29 January 2014 Raising the alarm against deepening income disparities in countries around the world, the head of the United Nations Development Programme (UNDP) called today for a shift to more inclusive growth patterns – supported by redistributive polices and changes in social norms.
“Inequalities on today's levels are unjust… and they also impede human progress,” said Administrator Helen Clark on the launch of the agency's new report, Humanity Divided: Confronting Inequality in Developing Countries, which reveals that income inequality increased by 11 per cent in those countries over the two decades between 1990 and 2010.
Among its striking statistics, the report notes that a significant majority of households in developing countries – more than 75 per cent of the world population – are living today in societies where income is more unequally distributed than it was in the 1990s. Moreover, the richest one per cent of the world population owns about 40 per cent of the world's assets, while the bottom half owns no more than one per cent.
If left unchecked, this deep disparity can undermine the very foundations of development, economic progress and social and domestic peace. Miss Clark adds in her foreword to the report that signals of the sharp differences in wealth, education, and other material resources influence the way people view themselves and others, “and can make equal participation of citizens in political and public life almost impossible.”

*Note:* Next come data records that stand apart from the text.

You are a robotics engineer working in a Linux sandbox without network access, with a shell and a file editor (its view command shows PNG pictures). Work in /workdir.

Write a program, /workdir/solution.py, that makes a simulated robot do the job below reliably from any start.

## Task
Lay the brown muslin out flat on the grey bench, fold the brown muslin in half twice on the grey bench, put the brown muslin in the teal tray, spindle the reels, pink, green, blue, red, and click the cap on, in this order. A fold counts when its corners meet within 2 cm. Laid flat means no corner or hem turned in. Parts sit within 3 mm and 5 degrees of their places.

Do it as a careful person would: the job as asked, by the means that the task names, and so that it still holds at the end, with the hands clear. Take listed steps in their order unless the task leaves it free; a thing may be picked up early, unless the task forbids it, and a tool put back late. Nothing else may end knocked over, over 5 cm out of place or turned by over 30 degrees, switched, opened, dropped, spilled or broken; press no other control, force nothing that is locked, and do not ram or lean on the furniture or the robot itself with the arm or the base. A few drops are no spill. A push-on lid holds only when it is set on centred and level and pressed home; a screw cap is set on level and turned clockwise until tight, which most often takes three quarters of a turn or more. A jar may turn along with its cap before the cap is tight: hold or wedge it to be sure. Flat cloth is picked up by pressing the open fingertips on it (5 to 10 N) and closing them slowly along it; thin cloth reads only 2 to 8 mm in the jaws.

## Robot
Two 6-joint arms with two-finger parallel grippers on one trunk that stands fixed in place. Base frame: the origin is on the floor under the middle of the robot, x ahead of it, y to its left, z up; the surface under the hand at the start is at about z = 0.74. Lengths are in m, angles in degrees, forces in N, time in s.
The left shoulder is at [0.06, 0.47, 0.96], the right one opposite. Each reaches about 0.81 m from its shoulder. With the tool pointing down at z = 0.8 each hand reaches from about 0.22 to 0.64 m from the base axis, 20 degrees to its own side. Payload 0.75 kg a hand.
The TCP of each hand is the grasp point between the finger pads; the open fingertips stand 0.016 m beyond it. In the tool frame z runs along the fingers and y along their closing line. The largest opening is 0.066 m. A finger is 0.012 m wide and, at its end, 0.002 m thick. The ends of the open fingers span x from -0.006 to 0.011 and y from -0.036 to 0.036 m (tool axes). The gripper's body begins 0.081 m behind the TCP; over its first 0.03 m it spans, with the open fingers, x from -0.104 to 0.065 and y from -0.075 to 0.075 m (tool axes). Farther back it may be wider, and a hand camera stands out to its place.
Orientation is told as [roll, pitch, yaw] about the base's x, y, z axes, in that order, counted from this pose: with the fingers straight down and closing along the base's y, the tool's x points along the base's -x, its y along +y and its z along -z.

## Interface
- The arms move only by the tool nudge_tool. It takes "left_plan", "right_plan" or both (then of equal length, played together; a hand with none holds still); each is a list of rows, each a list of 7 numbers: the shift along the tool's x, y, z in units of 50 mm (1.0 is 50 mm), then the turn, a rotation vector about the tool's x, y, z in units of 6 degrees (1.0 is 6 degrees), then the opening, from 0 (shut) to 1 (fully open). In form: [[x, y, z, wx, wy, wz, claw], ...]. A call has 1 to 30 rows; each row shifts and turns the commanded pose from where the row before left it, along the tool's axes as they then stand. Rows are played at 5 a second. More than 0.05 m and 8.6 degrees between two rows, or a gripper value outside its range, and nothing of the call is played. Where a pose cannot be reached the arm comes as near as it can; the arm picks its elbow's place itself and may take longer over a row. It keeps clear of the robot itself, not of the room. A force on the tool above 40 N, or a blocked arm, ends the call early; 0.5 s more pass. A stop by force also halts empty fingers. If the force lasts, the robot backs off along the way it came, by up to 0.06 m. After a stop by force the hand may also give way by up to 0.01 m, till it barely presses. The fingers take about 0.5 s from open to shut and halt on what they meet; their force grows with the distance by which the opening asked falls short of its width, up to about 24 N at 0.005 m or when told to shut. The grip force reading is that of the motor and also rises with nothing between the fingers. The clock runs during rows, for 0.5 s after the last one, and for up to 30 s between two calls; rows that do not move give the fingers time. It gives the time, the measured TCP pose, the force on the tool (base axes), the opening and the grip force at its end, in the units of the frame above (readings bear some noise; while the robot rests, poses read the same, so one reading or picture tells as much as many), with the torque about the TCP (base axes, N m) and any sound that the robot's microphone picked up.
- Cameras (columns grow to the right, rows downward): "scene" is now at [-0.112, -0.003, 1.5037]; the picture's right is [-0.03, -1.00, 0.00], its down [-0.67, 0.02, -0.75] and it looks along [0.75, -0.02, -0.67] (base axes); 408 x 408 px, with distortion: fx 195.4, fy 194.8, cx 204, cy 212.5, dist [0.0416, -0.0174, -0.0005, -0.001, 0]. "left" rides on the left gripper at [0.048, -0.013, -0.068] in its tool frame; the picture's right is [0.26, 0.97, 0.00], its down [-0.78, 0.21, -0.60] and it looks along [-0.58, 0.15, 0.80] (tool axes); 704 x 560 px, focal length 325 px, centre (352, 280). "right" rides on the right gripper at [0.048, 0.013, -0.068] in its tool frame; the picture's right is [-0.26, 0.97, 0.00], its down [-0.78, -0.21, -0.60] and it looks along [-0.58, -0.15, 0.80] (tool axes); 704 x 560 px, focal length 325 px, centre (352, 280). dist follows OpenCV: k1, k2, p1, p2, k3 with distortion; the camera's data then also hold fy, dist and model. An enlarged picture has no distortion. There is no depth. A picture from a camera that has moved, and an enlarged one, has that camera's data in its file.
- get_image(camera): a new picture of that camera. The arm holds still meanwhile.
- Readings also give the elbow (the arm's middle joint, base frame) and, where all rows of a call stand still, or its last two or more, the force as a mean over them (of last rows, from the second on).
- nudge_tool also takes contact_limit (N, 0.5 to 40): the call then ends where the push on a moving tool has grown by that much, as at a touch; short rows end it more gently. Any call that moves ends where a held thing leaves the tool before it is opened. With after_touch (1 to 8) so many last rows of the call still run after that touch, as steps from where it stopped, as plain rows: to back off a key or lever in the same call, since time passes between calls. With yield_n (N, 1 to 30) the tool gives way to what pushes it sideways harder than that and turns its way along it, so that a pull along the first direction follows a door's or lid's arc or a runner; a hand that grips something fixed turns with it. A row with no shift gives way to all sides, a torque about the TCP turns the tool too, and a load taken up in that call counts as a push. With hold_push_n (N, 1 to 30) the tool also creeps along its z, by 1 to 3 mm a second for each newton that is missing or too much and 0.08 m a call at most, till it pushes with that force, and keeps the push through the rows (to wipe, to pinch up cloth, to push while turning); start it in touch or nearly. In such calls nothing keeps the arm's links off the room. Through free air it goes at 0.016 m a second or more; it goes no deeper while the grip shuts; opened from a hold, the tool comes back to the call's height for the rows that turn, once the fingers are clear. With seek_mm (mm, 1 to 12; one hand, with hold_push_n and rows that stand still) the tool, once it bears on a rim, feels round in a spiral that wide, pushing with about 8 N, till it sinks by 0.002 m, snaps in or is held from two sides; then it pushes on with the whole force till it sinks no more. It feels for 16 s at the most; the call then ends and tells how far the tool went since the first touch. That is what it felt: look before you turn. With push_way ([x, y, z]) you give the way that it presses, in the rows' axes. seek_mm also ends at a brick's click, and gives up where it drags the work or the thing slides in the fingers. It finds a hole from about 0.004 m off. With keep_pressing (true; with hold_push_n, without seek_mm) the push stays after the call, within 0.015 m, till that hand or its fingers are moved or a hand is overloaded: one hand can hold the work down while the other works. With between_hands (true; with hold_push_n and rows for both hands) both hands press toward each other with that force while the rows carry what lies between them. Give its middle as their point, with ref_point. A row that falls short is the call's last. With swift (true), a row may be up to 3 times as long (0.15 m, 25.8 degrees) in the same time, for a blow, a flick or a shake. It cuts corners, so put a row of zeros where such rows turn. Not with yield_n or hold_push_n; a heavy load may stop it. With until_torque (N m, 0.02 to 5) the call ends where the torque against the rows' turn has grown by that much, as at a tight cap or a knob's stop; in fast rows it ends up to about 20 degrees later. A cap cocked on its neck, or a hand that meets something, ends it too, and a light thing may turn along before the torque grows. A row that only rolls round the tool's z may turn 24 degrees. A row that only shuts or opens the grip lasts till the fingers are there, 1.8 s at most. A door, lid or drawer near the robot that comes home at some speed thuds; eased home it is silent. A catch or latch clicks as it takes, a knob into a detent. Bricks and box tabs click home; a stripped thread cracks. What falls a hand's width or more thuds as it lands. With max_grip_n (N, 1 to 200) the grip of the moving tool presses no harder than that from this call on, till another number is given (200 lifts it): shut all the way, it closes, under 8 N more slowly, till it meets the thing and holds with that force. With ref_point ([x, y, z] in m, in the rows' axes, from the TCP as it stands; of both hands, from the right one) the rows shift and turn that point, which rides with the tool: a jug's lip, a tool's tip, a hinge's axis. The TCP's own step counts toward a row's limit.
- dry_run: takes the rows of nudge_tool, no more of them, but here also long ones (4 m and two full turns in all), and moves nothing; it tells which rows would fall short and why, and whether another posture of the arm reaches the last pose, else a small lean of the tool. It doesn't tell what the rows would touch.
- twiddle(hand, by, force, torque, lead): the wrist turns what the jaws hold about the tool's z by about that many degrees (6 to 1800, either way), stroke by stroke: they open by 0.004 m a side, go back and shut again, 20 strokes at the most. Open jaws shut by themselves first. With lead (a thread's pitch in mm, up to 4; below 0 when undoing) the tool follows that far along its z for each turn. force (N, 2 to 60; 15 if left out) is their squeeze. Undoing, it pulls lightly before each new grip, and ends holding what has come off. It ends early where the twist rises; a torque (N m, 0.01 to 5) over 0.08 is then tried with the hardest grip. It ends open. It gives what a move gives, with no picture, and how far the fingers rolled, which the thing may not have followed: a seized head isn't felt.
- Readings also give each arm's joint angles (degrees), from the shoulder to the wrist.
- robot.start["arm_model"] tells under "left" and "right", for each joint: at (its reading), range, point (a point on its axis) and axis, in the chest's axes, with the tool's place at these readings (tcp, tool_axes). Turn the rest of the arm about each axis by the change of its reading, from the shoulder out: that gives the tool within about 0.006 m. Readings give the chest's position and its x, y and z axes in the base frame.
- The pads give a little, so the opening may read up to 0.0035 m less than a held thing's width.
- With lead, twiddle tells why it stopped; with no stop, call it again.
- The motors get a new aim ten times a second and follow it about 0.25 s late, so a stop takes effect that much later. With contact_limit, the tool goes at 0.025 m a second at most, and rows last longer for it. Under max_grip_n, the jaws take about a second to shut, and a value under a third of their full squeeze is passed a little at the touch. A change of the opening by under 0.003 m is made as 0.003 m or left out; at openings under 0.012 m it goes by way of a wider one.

But high and persistent inequality goes beyond income, says UNDP, explaining in the report that, among other concerns, while women are participating more in the work force, they remain disproportionately represented in vulnerable employment and underrepresented among political decision-makers, while continuing to earn significantly less than men.
Equally distressing is that evidence from developing countries shows that children in the lowest wealth quintiles were up to three times more likely to die before their fifth birthday than children born in the highest wealth quintiles in some regions.
“Social protection has been extended, yet persons with disabilities are up to five times more likely than average to incur catastrophic health expenditures,” adds the report.
Even as redistribution remains very important to inequality reduction, the report calls for a shift towards a more inclusive pattern of growth, one that raises the incomes of poor and low-income households faster than average in order to sustainably reduce inequality, key to the post-2015 development agenda.
UNDP highlights that in an unprecedented global conversation facilitated by the UN that has involved almost 2 million people across the globe, people are demanding a say in the decisions that affect their lives. People are indignant at the injustice they feel because of growing inequalities and insecurities that exist particularly for poorer and marginalized people.
Miss Clark explains that the report is intended to help development actors, citizens, and policy-makers contribute to global dialogues and initiate conversations in their own countries about the causes and extent of inequalities, their impact, and the ways in which they can be reduced.
“It is only through the action and voices of many that we will be able to curb one of the greatest moral and practical challenges of our times: the quest for equality, shared prosperity, and human well-being,” she declares.